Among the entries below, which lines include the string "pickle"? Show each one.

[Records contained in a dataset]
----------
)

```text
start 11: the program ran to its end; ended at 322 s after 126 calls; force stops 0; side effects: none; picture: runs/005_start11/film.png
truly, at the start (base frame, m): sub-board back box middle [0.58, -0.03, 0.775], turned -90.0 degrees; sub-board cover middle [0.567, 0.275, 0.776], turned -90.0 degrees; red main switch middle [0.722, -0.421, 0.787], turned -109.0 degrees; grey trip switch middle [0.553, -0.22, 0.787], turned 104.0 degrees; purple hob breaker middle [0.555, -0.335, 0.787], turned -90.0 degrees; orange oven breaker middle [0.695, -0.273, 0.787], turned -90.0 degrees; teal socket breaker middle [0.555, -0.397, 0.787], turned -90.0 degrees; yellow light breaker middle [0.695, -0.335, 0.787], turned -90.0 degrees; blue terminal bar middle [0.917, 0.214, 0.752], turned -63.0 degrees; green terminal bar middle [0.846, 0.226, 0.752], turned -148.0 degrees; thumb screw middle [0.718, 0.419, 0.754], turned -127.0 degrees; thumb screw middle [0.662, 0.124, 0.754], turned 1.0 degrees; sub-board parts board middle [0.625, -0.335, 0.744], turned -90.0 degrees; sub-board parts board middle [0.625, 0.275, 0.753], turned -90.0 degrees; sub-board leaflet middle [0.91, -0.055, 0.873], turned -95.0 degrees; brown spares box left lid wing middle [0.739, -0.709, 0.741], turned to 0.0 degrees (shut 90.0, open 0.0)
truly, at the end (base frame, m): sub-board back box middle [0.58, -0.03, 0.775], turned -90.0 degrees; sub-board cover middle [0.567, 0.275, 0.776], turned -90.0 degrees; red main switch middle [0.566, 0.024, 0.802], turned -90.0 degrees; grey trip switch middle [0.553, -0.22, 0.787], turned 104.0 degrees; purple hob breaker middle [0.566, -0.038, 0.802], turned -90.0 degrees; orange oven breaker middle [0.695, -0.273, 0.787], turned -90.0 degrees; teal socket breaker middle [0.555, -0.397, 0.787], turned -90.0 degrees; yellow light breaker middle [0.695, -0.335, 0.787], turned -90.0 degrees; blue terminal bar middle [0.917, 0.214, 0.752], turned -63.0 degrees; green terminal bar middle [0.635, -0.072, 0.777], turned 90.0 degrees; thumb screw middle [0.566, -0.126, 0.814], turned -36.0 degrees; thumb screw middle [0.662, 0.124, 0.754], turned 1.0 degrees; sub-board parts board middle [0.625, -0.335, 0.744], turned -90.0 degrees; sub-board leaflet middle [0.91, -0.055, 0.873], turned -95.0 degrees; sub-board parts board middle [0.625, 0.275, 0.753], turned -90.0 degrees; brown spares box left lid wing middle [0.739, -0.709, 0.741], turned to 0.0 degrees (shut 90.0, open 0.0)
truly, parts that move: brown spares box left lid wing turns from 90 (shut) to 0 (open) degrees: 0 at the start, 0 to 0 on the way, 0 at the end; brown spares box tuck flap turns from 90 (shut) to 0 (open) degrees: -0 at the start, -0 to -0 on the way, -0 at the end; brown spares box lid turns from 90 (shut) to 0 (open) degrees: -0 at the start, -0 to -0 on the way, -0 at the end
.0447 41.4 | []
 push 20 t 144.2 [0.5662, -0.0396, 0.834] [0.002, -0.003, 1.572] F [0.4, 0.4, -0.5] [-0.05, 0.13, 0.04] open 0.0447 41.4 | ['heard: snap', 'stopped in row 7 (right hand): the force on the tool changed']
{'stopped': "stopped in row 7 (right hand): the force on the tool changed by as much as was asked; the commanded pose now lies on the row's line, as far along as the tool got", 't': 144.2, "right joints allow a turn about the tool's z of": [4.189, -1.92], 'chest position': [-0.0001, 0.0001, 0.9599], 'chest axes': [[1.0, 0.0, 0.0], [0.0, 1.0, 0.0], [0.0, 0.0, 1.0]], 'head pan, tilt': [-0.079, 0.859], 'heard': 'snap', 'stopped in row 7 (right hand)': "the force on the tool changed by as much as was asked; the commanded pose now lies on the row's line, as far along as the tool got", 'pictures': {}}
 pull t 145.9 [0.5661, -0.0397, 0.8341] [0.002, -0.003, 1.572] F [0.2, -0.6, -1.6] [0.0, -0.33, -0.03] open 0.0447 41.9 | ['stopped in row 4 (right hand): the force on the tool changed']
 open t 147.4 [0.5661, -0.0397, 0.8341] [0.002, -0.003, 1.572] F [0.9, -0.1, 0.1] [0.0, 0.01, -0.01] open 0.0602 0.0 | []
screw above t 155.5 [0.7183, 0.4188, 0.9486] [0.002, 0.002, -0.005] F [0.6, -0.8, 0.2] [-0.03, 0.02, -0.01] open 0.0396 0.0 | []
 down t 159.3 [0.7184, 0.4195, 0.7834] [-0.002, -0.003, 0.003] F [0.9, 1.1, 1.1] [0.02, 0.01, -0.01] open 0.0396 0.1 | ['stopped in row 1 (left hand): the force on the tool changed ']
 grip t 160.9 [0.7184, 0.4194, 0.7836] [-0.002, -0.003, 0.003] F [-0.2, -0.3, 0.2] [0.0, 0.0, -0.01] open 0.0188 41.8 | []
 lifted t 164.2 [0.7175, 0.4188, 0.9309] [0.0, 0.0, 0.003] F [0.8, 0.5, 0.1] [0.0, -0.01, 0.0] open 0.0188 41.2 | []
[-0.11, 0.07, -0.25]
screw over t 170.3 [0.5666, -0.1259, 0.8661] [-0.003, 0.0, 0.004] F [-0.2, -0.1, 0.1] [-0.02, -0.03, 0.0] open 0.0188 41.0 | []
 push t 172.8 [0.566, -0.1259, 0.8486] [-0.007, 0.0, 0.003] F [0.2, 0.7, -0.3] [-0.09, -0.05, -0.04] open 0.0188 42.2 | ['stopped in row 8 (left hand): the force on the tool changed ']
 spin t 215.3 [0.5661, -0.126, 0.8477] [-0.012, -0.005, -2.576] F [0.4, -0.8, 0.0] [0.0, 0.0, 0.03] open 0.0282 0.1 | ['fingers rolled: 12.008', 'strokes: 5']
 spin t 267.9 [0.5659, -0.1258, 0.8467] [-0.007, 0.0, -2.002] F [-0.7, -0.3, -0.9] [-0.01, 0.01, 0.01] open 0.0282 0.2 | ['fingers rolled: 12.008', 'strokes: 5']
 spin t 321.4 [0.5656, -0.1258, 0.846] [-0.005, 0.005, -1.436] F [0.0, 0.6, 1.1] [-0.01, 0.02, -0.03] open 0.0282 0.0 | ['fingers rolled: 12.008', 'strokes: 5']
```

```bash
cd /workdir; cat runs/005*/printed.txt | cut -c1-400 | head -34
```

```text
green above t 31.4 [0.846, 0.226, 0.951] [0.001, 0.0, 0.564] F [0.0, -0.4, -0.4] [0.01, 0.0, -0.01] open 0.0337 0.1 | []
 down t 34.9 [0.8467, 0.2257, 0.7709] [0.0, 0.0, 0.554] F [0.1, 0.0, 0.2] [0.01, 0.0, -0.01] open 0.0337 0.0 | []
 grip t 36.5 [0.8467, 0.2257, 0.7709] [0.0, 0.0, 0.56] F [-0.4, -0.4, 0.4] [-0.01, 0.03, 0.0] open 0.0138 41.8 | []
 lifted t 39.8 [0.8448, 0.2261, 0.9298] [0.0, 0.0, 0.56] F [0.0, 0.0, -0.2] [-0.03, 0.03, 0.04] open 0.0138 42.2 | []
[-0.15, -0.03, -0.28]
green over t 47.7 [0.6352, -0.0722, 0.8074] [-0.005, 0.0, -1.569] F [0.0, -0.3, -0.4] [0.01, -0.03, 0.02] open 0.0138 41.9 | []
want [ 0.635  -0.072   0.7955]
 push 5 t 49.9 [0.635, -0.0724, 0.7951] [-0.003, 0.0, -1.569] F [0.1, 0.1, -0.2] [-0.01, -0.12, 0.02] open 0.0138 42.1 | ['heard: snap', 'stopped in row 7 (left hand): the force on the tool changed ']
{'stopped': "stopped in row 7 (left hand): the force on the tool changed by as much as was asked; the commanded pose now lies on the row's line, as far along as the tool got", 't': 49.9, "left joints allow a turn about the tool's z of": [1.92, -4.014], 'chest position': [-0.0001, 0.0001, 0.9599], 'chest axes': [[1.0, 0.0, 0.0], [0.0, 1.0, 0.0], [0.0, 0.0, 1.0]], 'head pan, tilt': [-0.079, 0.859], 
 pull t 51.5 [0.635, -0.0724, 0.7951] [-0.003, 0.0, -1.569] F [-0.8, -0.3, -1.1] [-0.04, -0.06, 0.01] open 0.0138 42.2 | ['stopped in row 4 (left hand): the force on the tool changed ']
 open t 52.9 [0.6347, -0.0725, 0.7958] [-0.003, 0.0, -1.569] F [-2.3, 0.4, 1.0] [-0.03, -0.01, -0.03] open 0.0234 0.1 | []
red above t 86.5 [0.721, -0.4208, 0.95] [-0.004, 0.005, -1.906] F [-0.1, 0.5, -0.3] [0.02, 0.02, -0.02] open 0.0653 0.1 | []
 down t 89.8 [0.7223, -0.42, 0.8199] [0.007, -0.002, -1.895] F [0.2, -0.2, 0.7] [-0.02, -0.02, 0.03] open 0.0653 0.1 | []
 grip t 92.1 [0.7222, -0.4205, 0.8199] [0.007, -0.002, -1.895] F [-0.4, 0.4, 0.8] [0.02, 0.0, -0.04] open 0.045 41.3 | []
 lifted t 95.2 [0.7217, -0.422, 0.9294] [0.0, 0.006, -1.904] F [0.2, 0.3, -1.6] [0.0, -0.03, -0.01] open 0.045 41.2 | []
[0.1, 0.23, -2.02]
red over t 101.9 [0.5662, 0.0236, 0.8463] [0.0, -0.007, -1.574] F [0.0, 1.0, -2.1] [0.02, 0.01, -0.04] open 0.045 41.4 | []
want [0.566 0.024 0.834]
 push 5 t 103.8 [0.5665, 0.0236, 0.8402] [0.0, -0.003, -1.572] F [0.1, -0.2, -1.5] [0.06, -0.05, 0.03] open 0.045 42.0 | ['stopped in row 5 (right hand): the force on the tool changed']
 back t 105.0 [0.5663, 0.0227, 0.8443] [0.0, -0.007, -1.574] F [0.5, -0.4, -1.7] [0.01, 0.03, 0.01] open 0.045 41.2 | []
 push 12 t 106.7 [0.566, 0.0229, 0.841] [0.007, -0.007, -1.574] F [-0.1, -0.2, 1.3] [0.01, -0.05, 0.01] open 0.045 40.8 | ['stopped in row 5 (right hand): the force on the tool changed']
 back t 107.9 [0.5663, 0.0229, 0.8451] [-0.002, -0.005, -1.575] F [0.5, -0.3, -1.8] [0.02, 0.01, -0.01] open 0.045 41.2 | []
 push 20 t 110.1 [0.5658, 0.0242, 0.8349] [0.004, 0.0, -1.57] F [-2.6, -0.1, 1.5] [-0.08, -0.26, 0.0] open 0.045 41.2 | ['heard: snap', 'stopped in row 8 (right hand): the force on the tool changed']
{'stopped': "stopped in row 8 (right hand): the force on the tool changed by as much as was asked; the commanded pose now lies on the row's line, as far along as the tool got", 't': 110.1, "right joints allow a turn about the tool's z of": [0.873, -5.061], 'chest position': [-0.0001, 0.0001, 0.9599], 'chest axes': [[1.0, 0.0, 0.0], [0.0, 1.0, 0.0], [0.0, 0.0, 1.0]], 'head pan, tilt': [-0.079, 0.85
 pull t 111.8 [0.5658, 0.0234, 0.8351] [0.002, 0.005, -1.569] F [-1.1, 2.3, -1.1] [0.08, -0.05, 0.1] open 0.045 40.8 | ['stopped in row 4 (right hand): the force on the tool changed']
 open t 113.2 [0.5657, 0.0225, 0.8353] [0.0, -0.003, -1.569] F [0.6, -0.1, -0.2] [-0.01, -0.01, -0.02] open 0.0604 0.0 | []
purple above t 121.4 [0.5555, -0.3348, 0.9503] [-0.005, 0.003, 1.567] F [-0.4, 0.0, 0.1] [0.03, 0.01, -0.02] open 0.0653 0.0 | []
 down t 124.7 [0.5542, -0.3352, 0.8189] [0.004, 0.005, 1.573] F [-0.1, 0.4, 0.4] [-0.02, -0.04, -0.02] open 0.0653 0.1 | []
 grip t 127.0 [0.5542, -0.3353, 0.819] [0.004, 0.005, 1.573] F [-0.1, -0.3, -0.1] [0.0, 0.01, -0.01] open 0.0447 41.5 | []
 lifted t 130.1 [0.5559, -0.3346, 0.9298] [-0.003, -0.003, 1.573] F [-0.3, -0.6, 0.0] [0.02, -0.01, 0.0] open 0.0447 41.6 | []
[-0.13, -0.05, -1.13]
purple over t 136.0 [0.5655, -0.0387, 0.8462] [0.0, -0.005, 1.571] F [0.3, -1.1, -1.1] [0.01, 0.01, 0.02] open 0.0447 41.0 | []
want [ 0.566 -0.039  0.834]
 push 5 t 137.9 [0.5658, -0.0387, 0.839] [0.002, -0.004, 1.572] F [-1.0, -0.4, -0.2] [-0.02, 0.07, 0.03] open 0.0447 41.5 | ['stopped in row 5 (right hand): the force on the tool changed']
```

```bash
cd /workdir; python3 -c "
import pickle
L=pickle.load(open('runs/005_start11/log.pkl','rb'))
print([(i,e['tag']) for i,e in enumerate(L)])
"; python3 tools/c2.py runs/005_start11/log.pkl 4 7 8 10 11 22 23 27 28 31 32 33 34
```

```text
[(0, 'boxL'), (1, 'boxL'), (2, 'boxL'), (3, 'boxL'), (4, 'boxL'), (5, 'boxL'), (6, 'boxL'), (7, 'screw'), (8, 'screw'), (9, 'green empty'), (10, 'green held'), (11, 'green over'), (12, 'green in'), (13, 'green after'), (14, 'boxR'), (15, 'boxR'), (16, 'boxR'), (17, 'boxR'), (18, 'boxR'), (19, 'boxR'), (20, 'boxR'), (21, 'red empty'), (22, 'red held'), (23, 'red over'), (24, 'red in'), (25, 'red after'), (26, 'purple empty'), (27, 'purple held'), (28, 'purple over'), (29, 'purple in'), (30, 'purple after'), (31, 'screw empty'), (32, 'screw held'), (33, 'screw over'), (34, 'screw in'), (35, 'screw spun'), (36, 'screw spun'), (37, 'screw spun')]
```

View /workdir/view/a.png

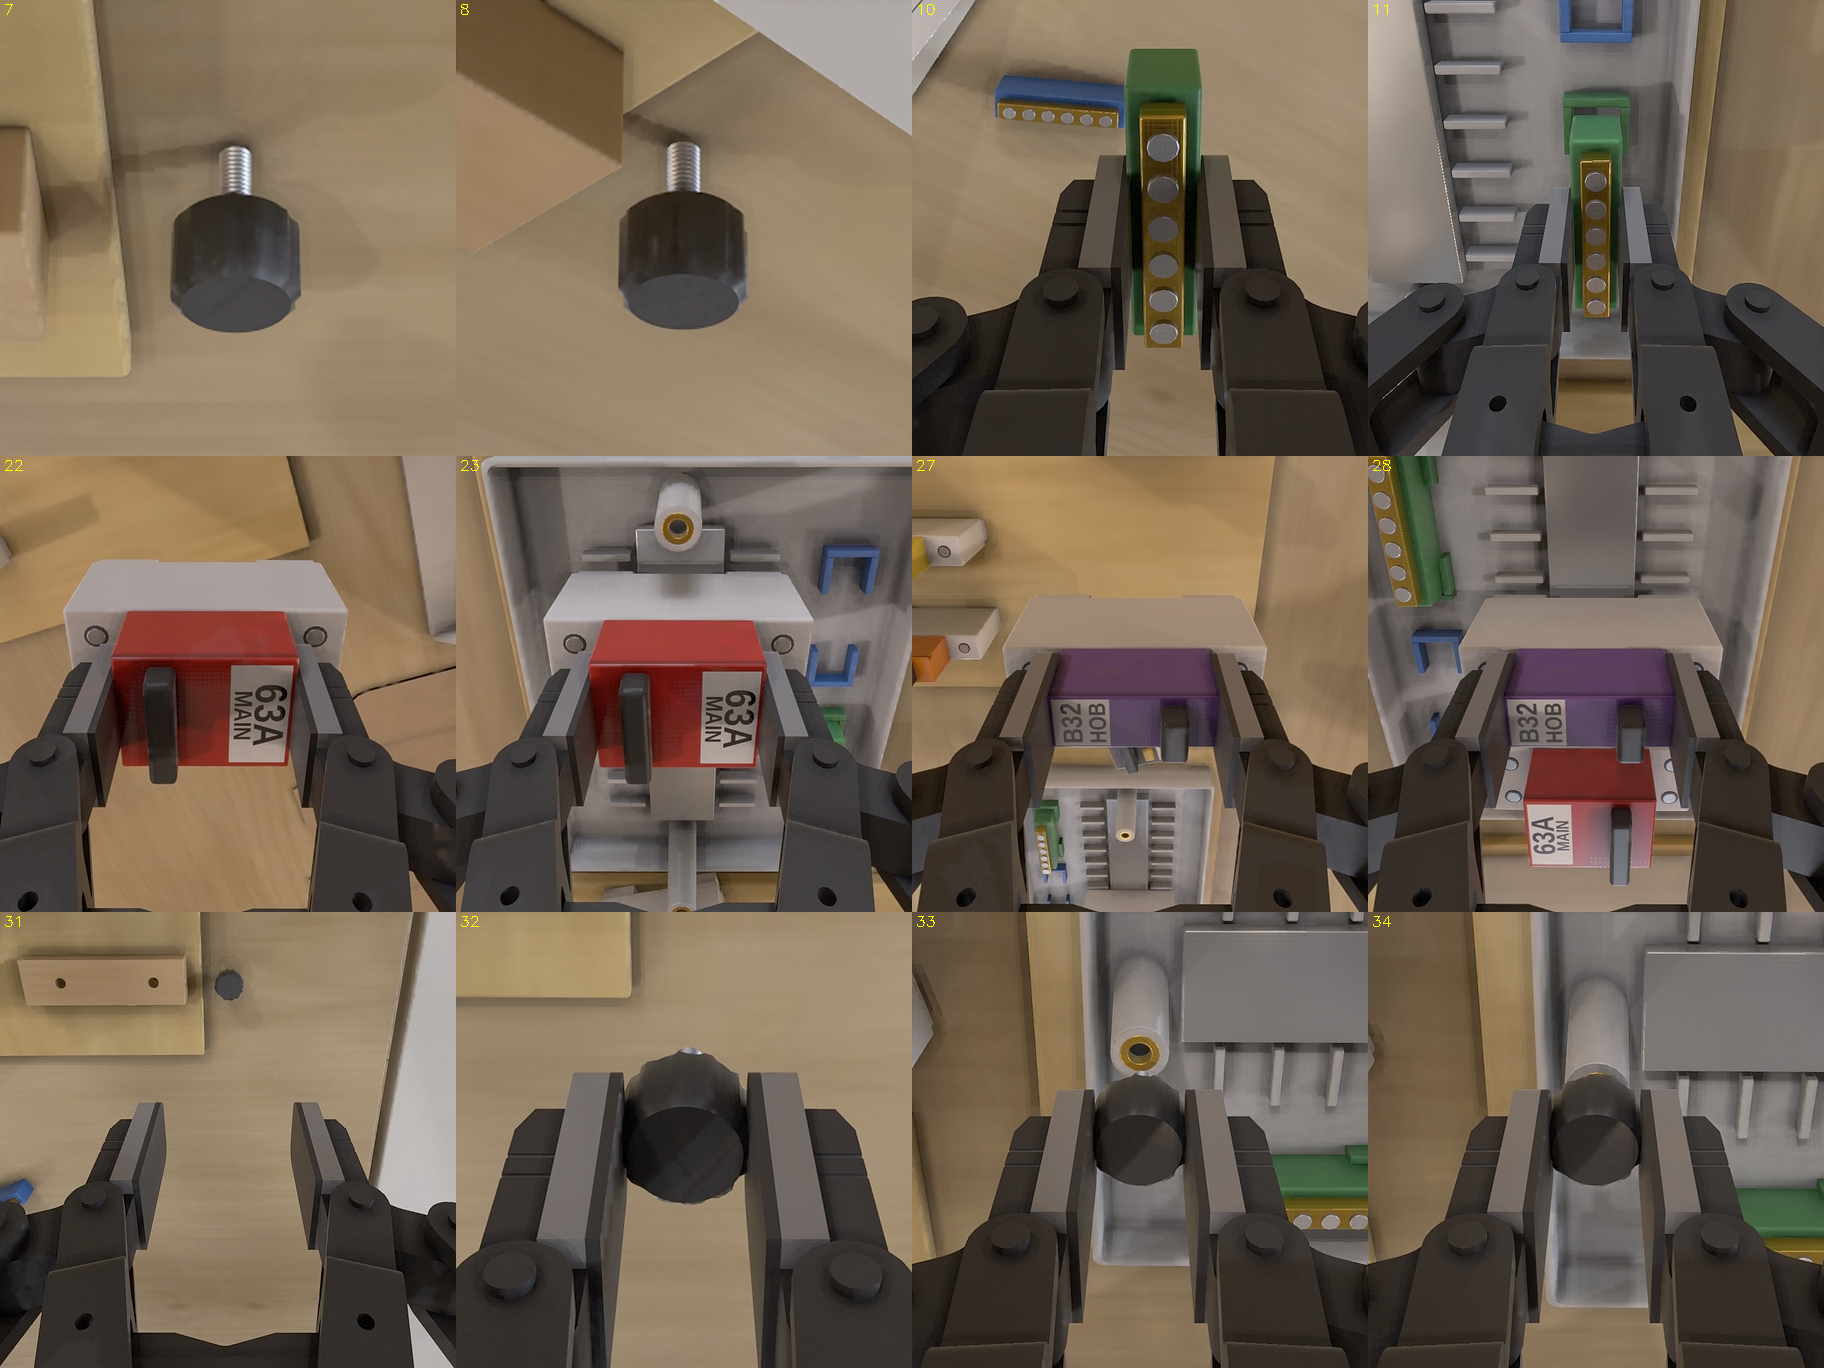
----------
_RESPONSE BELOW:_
import pickle
L=pickle.load(open('runs/005_start11/log.pkl','rb'))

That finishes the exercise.